The FDA has received reports of adverse events and product problems associated with inferior vena cava (IVC) filters. Types of reports include device migration, filter fracture, embolization (movement of the entire filter or fracture fragments to the heart or lungs), perforation of the IVC, and difficulty removing the device. Some of these events led to adverse clinical outcomes. These types of events may be related to how long the filter has been implanted. Other known long-term risks associated with IVC filters include lower limb deep vein thrombosis and IVC occlusion.
IVC filters are small, cage-like devices that are inserted into the inferior vena cava to capture blood clots and prevent them from reaching the lungs. The inferior vena cava is the main vessel returning blood from the lower half of the body to the heart. IVC filters are frequently placed in patients at risk for pulmonary embolism (a blood clot in the lungs) when anticoagulant therapy cannot be used or is ineffective. IVC filters are designed to be permanent implants although some of these devices may have the option to be removed.
For patients with retrievable filters, some complications may be avoided if the filter can be removed once the risk of pulmonary embolism has subsided. The FDA is concerned that retrievable IVC filters, when placed for a short-term risk of pulmonary embolism, are not always removed once the risk subsides.
The FDA recommends that implanting physicians and clinicians responsible for the ongoing care of patients with retrievable IVC filters consider removing the filter as soon as protection from pulmonary embolism is no longer needed. The FDA encourages all physicians involved in the treatment and follow-up of patients receiving IVC filters to consider the risks and benefits of filter removal for each patient. A patient should be referred for IVC filter removal when the risk/benefit profile favors removal and the procedure is feasible given the patient’s health status.

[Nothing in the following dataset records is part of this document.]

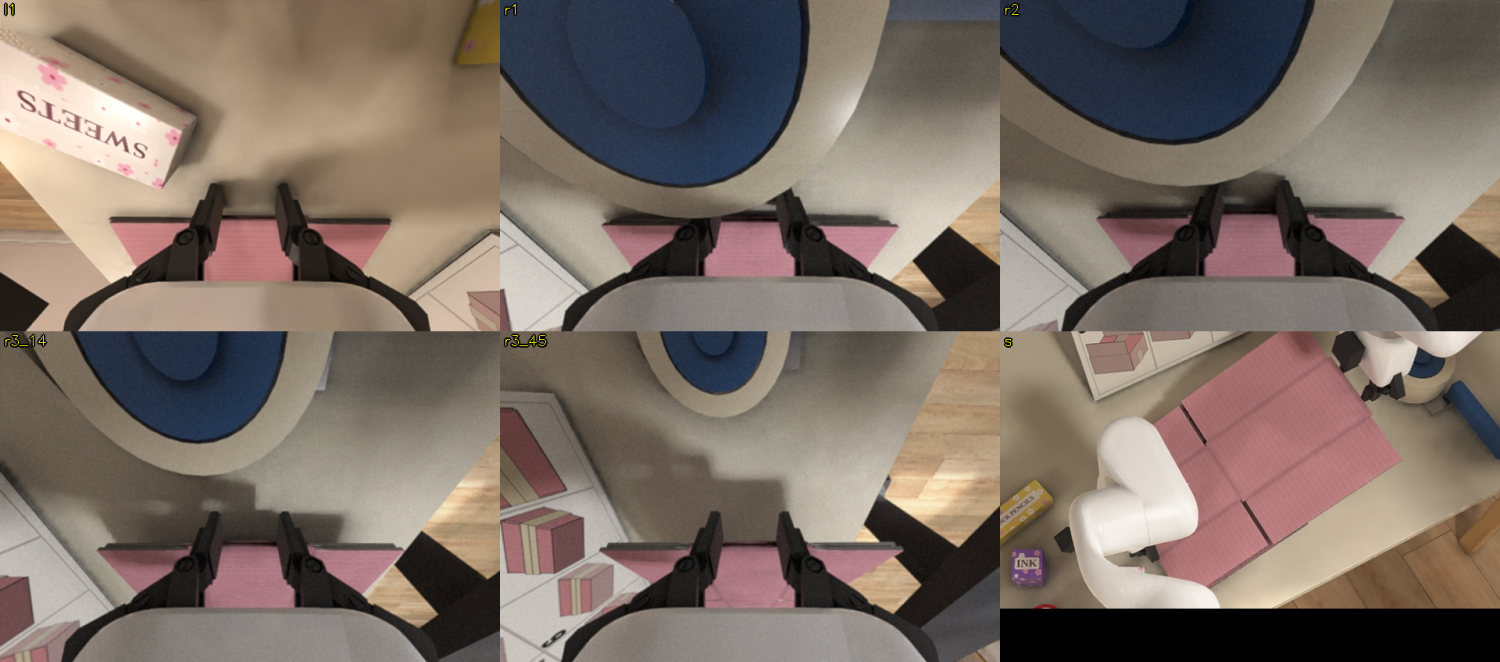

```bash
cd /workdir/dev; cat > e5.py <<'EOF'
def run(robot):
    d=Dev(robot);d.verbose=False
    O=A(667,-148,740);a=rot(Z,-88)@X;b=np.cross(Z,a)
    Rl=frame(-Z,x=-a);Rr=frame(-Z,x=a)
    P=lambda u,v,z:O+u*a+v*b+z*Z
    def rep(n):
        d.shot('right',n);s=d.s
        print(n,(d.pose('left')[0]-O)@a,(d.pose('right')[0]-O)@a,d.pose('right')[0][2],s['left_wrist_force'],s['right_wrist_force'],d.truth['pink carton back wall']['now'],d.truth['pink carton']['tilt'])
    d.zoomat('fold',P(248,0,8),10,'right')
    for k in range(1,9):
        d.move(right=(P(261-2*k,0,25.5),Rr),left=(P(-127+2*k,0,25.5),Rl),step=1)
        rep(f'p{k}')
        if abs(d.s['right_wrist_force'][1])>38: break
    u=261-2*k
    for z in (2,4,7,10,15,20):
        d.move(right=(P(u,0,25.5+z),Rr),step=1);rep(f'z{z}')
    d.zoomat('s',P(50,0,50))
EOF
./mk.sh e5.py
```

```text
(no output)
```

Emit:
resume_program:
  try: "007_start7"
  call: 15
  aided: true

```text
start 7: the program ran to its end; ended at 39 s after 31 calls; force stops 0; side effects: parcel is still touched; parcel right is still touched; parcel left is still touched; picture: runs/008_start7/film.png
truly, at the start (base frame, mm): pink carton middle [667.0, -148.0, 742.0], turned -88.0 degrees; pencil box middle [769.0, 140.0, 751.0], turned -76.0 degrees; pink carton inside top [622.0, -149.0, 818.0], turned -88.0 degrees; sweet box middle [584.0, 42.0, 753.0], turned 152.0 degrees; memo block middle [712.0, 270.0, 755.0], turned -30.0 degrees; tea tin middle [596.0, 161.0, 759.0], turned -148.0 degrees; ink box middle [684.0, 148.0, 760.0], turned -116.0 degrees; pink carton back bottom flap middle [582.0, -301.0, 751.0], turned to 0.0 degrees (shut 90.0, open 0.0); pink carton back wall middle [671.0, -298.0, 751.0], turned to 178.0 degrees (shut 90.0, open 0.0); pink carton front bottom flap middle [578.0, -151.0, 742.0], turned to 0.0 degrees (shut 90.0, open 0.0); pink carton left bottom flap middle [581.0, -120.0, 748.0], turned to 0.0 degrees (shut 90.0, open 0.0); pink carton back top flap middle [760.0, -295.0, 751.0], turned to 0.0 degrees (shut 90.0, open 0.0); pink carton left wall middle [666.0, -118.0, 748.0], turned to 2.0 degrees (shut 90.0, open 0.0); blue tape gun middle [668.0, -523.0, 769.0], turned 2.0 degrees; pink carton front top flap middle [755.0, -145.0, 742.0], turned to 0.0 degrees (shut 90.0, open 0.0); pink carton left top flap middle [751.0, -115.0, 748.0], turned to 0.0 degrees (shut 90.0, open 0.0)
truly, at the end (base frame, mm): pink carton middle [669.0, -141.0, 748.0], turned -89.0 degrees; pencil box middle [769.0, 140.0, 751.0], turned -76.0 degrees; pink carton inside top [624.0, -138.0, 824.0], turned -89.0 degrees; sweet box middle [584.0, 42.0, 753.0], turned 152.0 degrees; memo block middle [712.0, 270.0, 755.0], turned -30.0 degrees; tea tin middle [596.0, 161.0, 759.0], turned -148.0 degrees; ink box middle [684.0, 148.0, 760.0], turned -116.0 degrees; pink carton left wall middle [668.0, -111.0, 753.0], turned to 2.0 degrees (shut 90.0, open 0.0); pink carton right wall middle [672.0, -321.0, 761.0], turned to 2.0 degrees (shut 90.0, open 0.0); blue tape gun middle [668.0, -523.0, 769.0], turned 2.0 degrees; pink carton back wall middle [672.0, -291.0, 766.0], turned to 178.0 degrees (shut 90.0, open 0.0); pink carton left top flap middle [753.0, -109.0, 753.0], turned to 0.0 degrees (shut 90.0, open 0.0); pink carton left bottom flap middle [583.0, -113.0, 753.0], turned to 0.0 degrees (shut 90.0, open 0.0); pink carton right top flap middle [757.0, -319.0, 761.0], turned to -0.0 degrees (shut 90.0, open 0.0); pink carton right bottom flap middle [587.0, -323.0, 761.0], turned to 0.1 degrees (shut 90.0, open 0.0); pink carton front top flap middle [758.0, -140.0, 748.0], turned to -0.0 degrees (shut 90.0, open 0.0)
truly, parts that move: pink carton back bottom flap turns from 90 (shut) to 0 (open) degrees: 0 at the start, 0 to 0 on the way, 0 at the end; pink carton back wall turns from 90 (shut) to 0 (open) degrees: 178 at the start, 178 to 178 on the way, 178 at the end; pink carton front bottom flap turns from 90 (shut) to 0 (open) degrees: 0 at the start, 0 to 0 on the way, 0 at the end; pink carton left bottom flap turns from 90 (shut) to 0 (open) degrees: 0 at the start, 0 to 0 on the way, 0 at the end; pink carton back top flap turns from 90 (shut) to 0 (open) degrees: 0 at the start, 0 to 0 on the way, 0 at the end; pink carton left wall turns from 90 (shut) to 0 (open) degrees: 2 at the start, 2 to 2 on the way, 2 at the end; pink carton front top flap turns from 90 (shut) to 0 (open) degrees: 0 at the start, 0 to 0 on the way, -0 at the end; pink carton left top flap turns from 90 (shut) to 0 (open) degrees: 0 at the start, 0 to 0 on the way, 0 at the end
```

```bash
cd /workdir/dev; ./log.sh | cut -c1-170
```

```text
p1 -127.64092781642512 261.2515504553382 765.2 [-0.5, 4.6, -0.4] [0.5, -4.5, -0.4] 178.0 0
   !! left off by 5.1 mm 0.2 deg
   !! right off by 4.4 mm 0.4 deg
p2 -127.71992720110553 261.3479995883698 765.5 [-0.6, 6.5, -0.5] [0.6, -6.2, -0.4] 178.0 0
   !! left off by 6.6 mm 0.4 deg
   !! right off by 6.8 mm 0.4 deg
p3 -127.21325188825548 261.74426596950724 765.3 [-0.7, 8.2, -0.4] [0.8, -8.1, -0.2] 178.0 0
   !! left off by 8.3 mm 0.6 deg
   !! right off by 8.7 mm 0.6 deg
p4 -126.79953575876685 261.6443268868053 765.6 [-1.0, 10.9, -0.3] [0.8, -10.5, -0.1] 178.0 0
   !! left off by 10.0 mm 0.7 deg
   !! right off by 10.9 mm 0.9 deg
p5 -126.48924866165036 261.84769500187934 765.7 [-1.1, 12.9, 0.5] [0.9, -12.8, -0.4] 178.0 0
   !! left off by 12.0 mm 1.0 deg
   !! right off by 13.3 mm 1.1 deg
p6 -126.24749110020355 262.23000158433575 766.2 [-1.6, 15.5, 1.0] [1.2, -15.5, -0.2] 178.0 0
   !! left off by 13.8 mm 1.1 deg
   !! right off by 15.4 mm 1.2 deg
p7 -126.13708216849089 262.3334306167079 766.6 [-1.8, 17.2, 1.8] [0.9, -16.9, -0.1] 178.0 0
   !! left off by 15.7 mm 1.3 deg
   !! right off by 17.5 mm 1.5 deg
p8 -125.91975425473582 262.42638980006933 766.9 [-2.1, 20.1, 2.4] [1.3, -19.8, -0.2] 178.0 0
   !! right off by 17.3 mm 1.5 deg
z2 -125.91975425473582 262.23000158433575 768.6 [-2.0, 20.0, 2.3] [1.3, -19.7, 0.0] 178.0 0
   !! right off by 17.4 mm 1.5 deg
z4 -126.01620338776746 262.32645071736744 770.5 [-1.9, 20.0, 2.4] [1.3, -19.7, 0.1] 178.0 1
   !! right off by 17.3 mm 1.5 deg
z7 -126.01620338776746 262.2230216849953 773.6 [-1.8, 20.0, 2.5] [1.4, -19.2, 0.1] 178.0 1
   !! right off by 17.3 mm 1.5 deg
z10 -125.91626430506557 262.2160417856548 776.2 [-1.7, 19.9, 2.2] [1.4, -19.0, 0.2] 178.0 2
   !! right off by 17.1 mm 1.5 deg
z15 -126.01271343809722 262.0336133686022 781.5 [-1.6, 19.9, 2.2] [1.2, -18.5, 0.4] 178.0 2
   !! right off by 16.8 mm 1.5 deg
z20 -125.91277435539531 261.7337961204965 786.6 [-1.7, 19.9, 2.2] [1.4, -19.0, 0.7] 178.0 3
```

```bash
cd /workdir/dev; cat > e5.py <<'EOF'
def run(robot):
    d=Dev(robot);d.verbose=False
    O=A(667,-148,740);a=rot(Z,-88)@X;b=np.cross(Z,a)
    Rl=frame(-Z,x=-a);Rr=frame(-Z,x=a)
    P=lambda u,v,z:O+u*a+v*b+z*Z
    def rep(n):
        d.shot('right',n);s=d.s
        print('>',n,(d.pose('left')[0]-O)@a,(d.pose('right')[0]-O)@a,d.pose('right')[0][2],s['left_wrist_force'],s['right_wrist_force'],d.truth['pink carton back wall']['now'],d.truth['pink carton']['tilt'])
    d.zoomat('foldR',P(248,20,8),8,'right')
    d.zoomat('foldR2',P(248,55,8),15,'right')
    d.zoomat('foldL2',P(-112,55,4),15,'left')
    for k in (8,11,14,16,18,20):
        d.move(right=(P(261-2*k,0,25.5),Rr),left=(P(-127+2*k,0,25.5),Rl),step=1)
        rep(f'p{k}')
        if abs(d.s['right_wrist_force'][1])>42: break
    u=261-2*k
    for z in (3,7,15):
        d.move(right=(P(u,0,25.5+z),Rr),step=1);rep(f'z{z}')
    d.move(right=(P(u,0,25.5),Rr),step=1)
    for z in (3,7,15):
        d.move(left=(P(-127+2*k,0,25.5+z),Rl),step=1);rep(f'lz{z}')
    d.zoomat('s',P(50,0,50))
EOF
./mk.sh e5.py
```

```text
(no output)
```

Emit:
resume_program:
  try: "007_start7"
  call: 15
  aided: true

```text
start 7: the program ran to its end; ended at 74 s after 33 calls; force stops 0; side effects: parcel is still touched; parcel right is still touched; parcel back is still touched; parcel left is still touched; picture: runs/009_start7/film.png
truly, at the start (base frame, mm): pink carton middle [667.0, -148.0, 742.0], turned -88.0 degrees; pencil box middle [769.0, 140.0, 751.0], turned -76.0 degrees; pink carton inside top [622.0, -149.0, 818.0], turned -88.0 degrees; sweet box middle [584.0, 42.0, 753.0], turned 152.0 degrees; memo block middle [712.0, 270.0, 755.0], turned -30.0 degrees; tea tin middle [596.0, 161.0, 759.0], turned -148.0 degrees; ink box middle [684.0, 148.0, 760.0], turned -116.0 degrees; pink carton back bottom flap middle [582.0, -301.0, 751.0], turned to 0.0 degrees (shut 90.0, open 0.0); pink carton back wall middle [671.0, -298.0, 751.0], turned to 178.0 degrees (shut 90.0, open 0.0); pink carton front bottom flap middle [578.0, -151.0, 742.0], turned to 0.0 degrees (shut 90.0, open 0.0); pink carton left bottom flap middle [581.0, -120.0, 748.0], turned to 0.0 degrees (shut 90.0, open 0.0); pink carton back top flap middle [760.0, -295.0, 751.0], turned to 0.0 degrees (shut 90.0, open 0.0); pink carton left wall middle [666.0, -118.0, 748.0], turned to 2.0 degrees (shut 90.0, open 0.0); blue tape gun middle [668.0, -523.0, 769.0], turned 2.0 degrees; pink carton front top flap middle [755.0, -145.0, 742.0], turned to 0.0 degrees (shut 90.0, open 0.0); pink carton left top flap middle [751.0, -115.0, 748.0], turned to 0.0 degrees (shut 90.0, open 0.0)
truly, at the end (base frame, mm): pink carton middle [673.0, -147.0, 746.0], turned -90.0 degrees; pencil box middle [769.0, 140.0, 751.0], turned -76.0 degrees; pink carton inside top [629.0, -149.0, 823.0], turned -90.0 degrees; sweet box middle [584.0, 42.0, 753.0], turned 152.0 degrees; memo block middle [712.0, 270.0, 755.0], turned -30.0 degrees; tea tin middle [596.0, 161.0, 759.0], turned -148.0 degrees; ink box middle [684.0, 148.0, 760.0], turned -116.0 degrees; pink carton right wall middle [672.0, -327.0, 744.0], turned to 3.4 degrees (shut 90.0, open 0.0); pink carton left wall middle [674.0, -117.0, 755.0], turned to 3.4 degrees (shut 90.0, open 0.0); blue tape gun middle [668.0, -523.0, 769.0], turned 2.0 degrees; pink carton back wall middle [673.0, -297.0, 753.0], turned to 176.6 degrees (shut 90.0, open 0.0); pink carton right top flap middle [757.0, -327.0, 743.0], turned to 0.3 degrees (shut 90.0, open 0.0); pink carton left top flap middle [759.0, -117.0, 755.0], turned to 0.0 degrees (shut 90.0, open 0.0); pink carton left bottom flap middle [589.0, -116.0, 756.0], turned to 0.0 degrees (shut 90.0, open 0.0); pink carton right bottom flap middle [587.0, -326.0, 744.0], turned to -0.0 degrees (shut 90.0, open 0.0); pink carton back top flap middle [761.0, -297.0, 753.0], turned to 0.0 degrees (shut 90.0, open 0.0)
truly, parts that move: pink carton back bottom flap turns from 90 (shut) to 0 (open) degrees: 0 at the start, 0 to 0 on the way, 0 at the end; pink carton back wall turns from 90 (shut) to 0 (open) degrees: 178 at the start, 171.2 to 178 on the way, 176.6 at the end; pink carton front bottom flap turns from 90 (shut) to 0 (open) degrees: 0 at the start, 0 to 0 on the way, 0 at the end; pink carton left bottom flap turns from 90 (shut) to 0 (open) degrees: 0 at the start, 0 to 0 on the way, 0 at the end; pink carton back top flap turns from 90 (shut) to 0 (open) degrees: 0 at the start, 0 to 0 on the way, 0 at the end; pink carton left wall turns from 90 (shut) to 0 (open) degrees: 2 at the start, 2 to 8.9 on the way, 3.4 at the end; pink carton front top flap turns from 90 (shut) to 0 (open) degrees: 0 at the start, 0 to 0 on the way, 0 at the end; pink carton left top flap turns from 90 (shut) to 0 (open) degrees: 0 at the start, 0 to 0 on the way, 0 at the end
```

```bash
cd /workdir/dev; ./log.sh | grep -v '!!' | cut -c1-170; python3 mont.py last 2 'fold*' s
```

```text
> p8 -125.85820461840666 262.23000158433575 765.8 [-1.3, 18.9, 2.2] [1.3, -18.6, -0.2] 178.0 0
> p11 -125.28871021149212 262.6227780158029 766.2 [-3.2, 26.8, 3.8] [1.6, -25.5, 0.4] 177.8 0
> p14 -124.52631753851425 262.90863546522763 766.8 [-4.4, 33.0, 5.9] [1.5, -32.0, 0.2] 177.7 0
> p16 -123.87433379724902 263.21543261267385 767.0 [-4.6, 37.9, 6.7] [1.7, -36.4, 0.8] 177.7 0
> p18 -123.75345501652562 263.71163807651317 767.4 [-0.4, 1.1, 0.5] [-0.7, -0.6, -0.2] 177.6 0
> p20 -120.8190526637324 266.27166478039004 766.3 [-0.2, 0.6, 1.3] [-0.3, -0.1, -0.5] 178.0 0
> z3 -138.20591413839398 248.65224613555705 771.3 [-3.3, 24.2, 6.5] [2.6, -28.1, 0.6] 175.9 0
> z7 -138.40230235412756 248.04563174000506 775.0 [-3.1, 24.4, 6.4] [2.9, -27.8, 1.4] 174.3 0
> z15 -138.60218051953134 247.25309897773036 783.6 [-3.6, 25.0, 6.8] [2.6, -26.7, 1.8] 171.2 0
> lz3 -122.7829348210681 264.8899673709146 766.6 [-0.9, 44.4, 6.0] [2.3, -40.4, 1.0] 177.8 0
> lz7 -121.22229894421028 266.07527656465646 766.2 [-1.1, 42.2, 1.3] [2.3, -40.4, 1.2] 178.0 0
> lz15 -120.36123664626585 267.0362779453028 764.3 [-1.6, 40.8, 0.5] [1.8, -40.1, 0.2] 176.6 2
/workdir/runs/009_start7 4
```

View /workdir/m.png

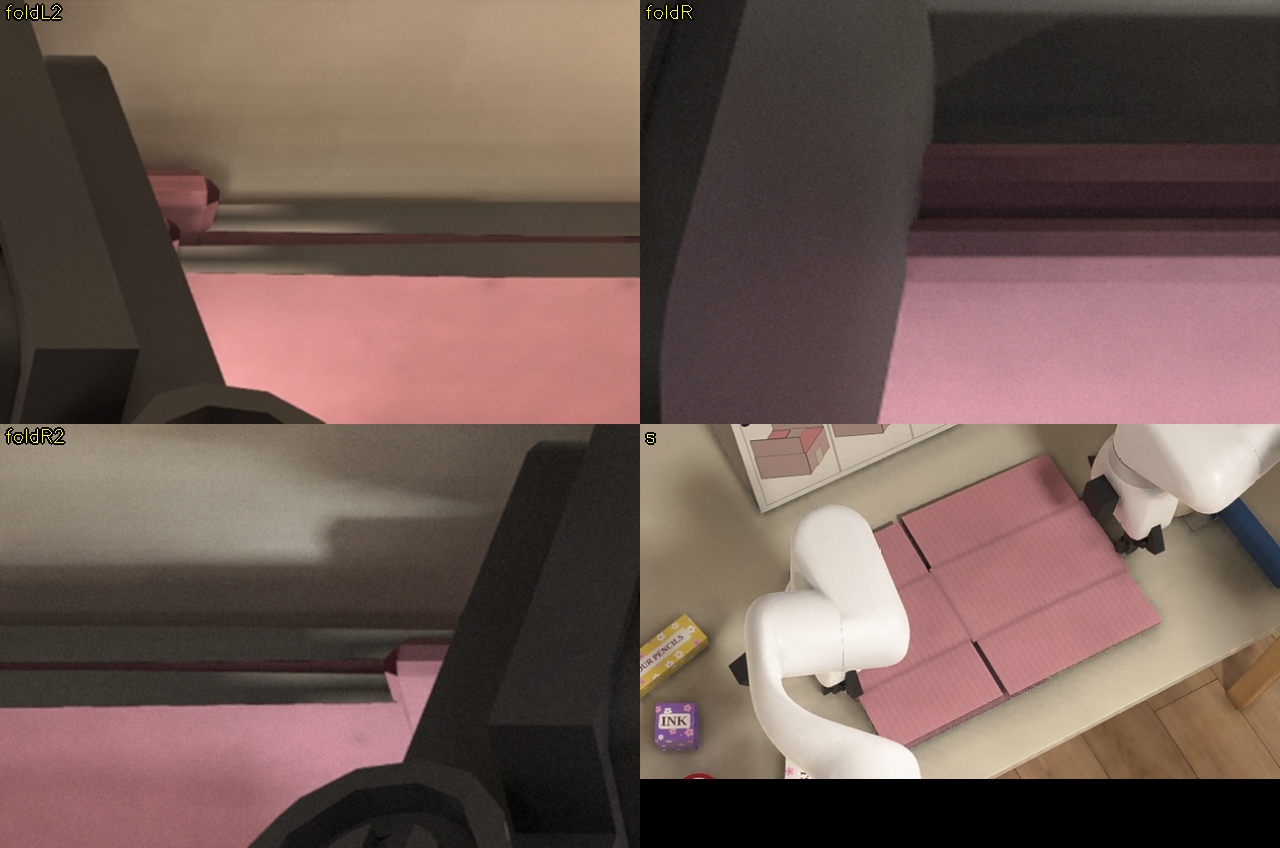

The FDA developed a quantitative decision analysis using publicly available data available in the medical literature to assess whether there is a time period during which the risk of having an IVC filter in place is expected to outweigh the benefits. The mathematical model suggested that if the patient’s transient risk for pulmonary embolism has passed, the risk/benefit profile begins to favor removal of the IVC filter between 29 and 54 days after implantation.
Although the results of the decision analysis provide important insight for retrievable IVC filters, the FDA is requiring collection of additional clinical data for currently marketed IVC filters in the United States. The studies will address safety questions that remain unanswered for both permanent and retrievable filters. Manufacturers were given two options for obtaining the data. Some manufacturers are participating in the PRESERVE (PREdicting the Safety and Effectiveness of InferioR VEna Cava Filters) study, an independent national clinical study that will examine the use of IVC filters in the prevention of pulmonary embolism. Other manufacturers are conducting postmarket surveillance (522 Studies). The data gathered from the PRESERVE study and the 522 studies will help the FDA, manufacturers and health care professionals assess the use and safety profile of these devices, understand evolving patterns of clinical use of IVC filters, and ultimately improve patient care.